General Chemical Corp. v. Department of Environmental Quality Engineering

474 N.E.2d 183, 19 Mass. App. Ct. 287, 1985 Mass. App. LEXIS 1501
CourtMassachusetts Appeals Court
DecidedJanuary 31, 1985
StatusPublished
Cited by12 cases

This text of 474 N.E.2d 183 (General Chemical Corp. v. Department of Environmental Quality Engineering) is published on Counsel Stack Legal Research, covering Massachusetts Appeals Court primary law. Counsel Stack provides free access to over 12 million legal documents including statutes, case law, regulations, and constitutions.

Bluebook
General Chemical Corp. v. Department of Environmental Quality Engineering, 474 N.E.2d 183, 19 Mass. App. Ct. 287, 1985 Mass. App. LEXIS 1501 (Mass. Ct. App. 1985).

Opinion

Armstrong, J.

General Chemical Corporation (General Chemical) appeals from a judgment in the Superior Court dismissing its complaint for lack of subject matter jurisdiction and for failure to state a claim upon which relief can be granted. In its complaint, General Chemical sought judicial review of a determination by the Commissioner of Environmental Quality Engineering (department) that records submitted by General Chemical to the department may be disclosed under the Massachusetts public records law, G. L. c. 66, § 10.

General Chemical is a hazardous waste facility, as defined in G. L. c. 21C, and therefore its operations are regulated by the department. The department’s regulations require General Chemical to submit monthly and annual reports on its activities. In accordance with G. L. c. 21C, § 12, General Chemical requested that these reports be kept confidential and not be disclosed under the public records law. When a newspaper reporter filed a request under that law to inspect the General Chemical monthly reports, the department informed General Chemical of the request and asked that it submit written arguments in support of its position that its reports contained trade secrets and thus were entitled to confidentiality under G. L. c. 21C, § 12. General Chemical did submit such arguments, and [289]*289it later met, informally, with representatives of the department to discuss the matter. The department subsequently issued an exhaustive written decision concluding that neither the monthly nor annual reports contained trade secrets and were thus subject to disclosure. General Chemical’s effort to obtain judicial review of that decision met with the fate recounted above.

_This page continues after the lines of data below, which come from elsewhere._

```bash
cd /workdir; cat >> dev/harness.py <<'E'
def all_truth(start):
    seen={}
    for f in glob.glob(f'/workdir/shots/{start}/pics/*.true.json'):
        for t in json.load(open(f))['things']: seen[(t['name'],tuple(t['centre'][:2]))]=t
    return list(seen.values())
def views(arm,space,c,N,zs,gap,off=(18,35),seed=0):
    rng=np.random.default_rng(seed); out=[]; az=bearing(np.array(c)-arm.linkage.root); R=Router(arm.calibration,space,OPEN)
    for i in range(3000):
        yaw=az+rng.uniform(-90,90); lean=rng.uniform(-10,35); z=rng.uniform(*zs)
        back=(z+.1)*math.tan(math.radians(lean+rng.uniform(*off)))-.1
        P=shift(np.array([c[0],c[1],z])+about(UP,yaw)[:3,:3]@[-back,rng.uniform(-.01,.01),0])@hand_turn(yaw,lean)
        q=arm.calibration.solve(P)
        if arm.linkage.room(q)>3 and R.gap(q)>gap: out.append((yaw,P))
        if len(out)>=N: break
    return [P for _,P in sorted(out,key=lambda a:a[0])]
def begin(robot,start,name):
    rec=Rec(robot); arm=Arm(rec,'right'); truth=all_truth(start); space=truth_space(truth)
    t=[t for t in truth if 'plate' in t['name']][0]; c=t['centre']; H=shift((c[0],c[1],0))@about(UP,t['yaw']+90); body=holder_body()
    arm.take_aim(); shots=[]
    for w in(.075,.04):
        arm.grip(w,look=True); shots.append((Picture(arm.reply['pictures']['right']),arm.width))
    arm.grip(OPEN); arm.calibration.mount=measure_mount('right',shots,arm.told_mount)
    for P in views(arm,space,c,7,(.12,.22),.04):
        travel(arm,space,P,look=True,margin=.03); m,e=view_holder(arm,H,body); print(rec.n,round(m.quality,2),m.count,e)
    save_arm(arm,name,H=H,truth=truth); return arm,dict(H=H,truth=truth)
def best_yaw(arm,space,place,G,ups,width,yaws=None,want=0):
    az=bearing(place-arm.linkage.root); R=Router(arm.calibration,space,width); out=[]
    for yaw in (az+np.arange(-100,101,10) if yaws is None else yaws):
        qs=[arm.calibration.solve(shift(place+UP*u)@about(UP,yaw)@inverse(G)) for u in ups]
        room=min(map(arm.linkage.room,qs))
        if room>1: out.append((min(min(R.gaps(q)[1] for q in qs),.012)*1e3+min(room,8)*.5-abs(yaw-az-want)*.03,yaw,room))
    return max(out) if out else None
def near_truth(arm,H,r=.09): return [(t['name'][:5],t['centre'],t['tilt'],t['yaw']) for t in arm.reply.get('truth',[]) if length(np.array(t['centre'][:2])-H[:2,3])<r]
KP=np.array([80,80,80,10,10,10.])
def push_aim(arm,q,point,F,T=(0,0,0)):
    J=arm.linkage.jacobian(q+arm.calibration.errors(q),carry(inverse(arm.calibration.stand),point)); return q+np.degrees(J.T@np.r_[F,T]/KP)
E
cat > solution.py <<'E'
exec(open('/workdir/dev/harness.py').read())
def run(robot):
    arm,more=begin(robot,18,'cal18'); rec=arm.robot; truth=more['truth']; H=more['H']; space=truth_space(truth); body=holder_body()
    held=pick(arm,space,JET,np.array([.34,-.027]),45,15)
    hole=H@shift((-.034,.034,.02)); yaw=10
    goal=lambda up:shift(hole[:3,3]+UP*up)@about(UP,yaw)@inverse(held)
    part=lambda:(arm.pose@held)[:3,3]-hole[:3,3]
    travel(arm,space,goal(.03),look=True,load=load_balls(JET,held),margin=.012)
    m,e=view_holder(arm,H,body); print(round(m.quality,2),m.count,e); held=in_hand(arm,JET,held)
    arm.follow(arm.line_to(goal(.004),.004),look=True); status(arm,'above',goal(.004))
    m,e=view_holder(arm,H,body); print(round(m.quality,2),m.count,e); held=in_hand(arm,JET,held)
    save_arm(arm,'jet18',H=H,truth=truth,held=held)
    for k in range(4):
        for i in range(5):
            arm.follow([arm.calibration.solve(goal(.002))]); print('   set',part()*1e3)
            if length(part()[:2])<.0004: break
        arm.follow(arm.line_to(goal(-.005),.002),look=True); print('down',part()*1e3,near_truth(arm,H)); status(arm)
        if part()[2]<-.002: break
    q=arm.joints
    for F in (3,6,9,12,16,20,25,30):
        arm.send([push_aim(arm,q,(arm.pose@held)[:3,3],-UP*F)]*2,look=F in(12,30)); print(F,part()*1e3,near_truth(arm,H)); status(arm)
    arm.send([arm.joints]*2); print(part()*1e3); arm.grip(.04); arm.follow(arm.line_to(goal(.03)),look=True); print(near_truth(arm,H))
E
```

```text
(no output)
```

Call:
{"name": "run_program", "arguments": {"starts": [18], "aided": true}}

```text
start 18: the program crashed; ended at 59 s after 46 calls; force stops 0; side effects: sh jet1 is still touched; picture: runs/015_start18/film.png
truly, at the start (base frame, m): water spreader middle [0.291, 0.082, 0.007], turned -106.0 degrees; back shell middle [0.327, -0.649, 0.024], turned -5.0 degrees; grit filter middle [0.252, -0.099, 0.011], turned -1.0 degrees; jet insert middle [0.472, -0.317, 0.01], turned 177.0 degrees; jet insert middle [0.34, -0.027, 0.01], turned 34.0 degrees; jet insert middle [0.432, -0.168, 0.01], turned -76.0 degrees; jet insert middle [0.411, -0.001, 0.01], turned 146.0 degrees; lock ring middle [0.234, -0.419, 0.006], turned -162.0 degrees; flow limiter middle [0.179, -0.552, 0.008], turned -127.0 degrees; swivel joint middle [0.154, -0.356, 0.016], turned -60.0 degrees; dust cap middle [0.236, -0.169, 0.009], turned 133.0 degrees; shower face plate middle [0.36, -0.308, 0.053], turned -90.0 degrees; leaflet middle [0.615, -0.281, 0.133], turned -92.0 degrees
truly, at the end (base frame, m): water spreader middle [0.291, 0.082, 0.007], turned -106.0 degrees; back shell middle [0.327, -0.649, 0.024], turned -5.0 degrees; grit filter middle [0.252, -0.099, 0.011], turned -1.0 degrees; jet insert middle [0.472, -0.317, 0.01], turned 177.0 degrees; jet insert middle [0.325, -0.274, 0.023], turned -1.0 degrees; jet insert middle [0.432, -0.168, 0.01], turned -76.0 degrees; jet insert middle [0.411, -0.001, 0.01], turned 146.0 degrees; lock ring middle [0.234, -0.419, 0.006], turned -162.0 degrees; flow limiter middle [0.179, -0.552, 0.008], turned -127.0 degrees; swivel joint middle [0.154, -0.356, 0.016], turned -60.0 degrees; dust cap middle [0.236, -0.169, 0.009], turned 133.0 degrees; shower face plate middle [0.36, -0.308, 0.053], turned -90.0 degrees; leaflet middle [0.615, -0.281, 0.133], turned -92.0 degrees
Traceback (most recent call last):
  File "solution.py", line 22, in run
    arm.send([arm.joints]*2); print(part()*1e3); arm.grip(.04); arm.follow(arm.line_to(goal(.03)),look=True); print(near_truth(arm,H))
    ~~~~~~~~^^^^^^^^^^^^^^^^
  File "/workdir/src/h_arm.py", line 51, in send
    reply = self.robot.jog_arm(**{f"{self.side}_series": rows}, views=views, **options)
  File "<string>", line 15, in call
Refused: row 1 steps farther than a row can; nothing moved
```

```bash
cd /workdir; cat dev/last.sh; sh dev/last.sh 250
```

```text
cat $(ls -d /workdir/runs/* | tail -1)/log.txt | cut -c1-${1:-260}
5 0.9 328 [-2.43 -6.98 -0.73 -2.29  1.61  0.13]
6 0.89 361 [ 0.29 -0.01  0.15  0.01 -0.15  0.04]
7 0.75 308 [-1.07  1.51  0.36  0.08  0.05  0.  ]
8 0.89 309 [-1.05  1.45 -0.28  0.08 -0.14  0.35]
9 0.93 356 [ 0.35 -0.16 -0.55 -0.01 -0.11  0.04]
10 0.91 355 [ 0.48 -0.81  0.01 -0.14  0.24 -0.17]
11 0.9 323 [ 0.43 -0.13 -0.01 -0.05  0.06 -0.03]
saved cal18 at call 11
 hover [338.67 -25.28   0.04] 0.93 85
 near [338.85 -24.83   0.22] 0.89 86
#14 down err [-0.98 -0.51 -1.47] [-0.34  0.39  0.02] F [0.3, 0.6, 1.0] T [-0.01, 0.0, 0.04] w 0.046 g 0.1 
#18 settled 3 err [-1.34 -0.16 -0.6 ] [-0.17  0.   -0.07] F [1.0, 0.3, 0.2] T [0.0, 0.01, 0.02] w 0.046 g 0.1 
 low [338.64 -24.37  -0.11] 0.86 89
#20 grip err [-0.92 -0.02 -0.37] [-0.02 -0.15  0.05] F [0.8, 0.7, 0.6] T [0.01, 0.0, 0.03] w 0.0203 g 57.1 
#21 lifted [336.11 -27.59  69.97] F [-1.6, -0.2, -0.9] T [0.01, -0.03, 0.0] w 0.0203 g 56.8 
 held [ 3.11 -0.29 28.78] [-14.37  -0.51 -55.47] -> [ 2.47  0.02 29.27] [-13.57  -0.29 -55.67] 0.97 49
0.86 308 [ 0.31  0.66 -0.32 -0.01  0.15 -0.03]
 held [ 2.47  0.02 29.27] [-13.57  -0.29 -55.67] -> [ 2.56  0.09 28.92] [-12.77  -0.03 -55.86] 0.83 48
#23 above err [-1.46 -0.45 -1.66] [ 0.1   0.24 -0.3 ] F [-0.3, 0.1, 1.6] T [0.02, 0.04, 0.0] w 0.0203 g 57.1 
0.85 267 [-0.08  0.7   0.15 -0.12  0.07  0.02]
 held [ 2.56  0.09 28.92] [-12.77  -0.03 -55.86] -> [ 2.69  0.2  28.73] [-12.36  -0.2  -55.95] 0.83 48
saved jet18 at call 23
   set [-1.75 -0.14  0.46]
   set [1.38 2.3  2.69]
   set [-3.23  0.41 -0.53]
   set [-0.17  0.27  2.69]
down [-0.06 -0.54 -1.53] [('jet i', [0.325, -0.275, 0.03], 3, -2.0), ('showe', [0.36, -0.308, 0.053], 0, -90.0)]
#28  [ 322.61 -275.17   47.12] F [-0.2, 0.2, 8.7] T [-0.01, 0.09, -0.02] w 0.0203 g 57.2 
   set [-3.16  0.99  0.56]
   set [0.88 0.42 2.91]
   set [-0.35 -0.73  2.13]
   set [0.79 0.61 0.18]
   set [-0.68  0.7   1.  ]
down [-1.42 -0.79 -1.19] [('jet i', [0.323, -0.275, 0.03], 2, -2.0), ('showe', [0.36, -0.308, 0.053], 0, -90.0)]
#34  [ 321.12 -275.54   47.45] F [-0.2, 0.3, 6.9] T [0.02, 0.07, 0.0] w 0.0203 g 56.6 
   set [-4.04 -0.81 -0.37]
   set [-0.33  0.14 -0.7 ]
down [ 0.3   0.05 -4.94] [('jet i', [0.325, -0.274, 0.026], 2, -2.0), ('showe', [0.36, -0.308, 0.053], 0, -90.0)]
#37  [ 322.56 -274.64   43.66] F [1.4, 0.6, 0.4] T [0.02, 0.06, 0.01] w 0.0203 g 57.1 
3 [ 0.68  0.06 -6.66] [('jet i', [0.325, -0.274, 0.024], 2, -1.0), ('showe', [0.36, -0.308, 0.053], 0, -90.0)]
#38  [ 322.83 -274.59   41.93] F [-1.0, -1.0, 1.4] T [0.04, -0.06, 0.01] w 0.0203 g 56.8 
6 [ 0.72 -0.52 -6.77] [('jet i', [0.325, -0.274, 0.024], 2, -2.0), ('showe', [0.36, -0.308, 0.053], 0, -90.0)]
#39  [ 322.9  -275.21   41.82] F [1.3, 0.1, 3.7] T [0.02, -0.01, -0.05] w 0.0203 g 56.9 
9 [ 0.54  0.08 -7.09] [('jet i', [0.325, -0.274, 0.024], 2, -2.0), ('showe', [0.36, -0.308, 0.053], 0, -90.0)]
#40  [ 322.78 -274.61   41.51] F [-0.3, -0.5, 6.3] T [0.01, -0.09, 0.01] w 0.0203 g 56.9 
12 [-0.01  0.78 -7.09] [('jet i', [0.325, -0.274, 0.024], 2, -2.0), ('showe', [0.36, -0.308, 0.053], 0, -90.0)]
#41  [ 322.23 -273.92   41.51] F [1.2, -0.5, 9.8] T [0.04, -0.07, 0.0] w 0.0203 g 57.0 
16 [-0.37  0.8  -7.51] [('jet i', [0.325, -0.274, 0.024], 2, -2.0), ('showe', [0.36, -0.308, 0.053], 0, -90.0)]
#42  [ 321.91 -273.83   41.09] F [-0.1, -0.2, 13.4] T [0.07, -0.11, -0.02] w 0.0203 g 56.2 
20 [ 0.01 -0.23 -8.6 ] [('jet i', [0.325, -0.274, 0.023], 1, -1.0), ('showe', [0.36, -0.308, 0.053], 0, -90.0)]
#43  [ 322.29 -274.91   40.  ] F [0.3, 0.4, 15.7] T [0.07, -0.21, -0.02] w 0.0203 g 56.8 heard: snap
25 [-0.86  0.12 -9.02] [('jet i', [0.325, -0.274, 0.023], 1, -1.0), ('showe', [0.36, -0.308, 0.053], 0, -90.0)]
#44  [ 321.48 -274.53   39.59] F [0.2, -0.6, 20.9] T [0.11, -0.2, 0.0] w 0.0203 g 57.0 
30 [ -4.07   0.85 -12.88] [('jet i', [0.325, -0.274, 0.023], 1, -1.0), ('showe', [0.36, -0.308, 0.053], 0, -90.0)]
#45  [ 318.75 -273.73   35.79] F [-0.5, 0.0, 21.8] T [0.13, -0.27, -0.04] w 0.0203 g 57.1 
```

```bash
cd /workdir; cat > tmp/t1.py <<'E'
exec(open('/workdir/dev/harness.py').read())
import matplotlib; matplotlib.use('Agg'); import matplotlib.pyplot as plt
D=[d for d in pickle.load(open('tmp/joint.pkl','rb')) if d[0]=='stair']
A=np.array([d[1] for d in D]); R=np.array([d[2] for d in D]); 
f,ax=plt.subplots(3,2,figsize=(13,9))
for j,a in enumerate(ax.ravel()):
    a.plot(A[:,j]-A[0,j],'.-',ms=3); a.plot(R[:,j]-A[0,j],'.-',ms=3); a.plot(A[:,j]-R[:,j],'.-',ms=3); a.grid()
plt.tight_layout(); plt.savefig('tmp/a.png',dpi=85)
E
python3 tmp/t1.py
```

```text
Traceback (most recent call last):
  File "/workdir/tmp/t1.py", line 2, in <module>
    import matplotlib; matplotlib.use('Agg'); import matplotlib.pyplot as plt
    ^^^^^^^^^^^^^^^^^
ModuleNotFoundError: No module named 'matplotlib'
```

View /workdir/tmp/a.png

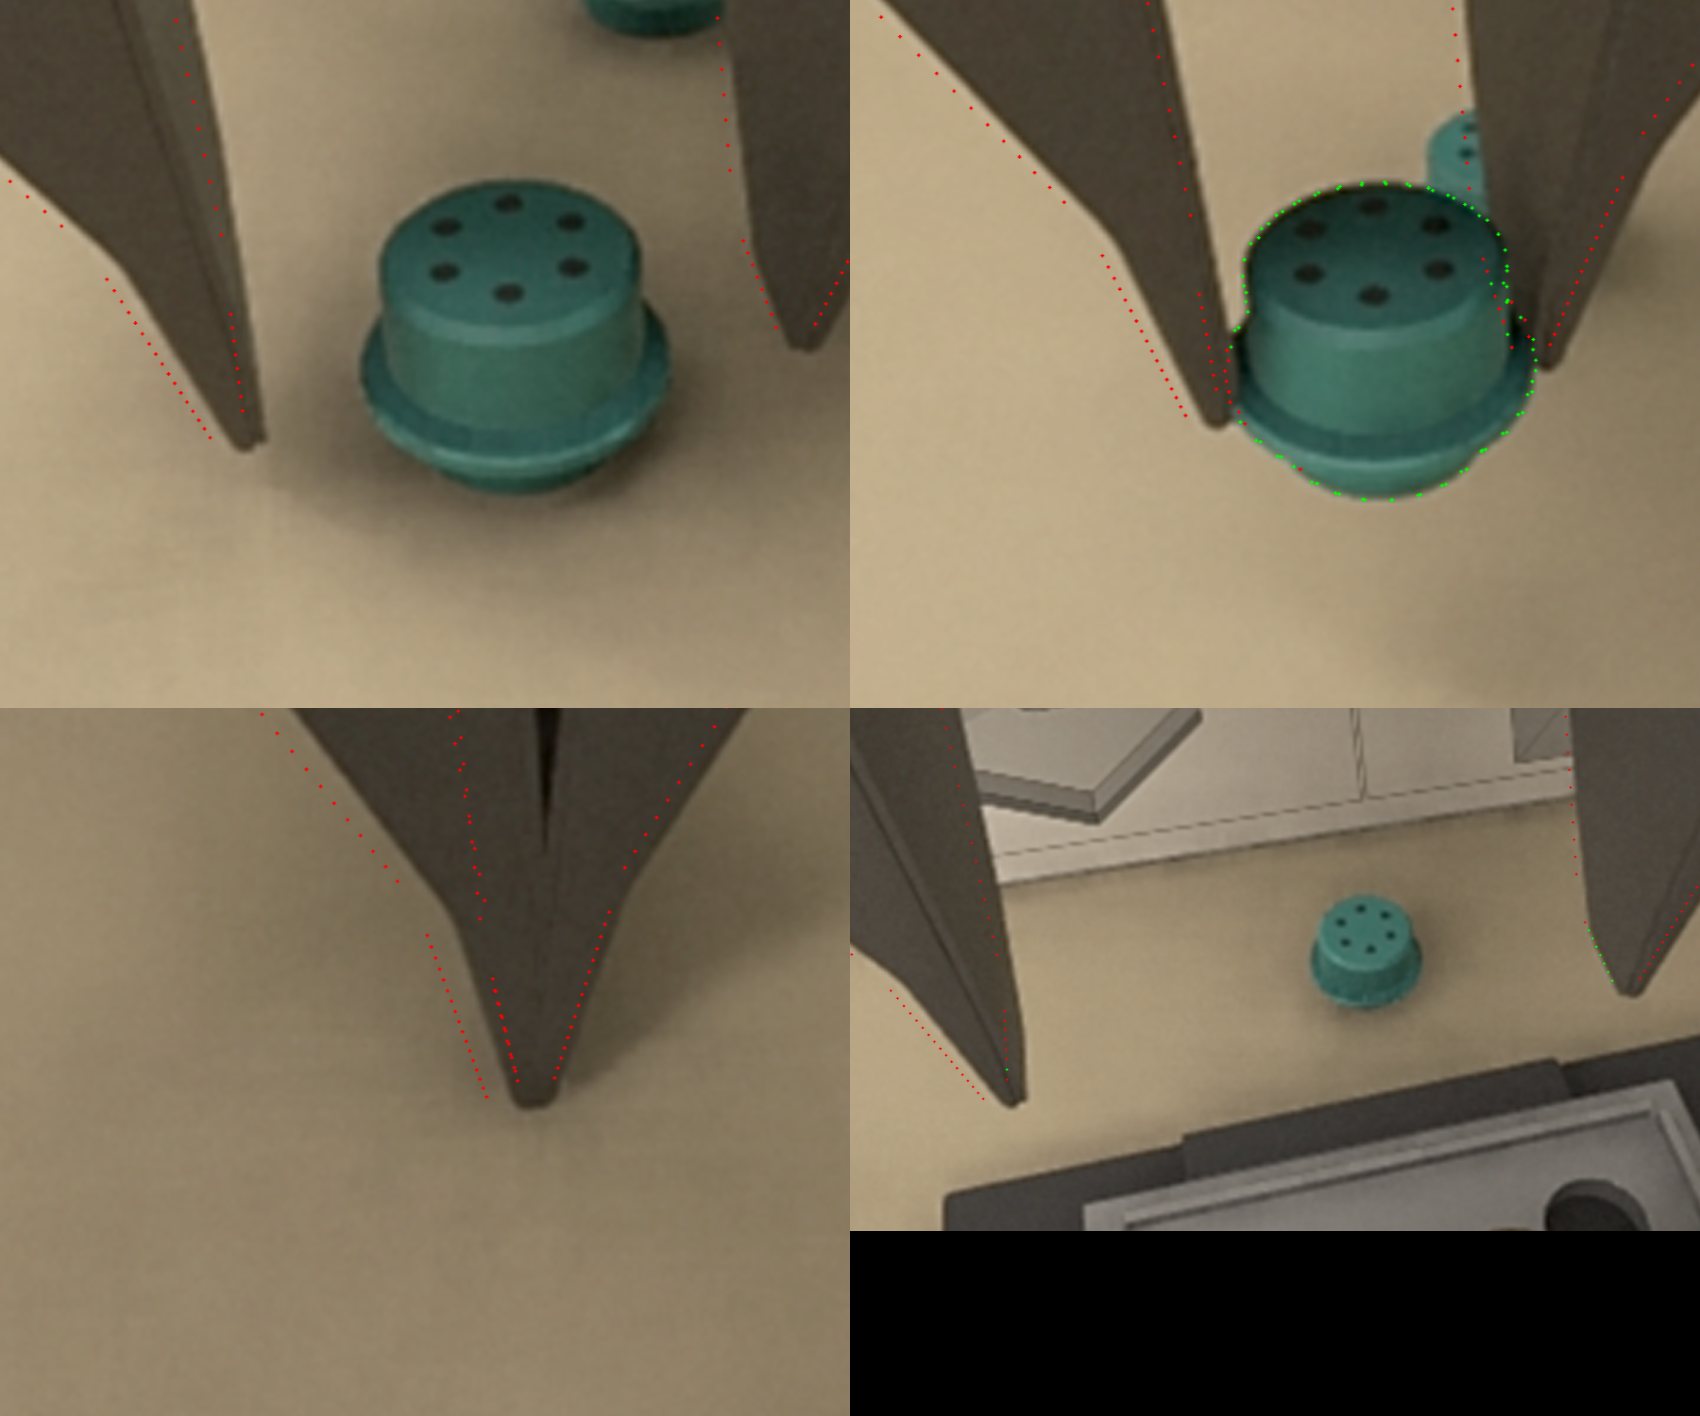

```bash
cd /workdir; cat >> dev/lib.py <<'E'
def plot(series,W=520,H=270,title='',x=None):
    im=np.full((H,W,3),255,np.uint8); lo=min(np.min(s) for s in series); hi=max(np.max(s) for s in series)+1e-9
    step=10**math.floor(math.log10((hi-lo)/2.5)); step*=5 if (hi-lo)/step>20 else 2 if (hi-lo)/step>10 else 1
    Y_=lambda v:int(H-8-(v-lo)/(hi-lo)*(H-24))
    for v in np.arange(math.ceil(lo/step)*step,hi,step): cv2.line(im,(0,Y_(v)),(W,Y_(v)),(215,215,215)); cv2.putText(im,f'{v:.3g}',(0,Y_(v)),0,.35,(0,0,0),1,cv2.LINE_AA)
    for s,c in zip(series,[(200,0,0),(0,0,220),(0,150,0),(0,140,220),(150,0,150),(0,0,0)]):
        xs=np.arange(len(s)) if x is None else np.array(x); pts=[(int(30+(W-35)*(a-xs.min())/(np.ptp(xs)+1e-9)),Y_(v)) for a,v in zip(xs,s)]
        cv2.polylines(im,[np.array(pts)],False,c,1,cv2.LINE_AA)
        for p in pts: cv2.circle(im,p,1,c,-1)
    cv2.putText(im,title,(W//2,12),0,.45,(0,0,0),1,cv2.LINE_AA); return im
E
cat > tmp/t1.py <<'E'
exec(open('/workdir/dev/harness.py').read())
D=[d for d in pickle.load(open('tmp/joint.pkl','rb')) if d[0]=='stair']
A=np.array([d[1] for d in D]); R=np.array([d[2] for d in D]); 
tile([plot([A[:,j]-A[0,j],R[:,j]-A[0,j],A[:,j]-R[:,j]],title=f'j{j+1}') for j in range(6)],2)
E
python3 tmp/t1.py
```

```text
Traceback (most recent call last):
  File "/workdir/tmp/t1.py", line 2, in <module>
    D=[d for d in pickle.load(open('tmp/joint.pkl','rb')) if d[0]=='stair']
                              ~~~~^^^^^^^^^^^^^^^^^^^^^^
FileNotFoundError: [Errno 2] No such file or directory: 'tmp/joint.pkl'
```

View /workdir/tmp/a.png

General Chemical bases its claim for confidentiality on G. L. c. 21C, § 12, inserted by St. 1979, c. 704, § 2, which states:

“Notwithstanding the provisions of any law to the contrary, any information, record, or particular part thereof, obtained by the department pursuant to the provisions of this chapter, shall, upon request, be kept confidential and not considered to be public record when it is deemed by the commissioner that such information, record, or report relates to secret processes, methods of manufacture, or production or that such information, record, or report if made public would divulge a trade secret. This section shall not prevent disclosure of any information necessary for an enforcement action or to comply with [the Resource Conservation and Recovery Act of 1976, 42 U.S.C. § 6901 et seq. [1982)].”

General Laws c. 66, § 10(b), provides'for both administrative and judicial review when the Commissioner declines to disclose submitted reports, but it contains no corresponding provision for review of the department’s determination that reports are not confidential and shall be disclosed.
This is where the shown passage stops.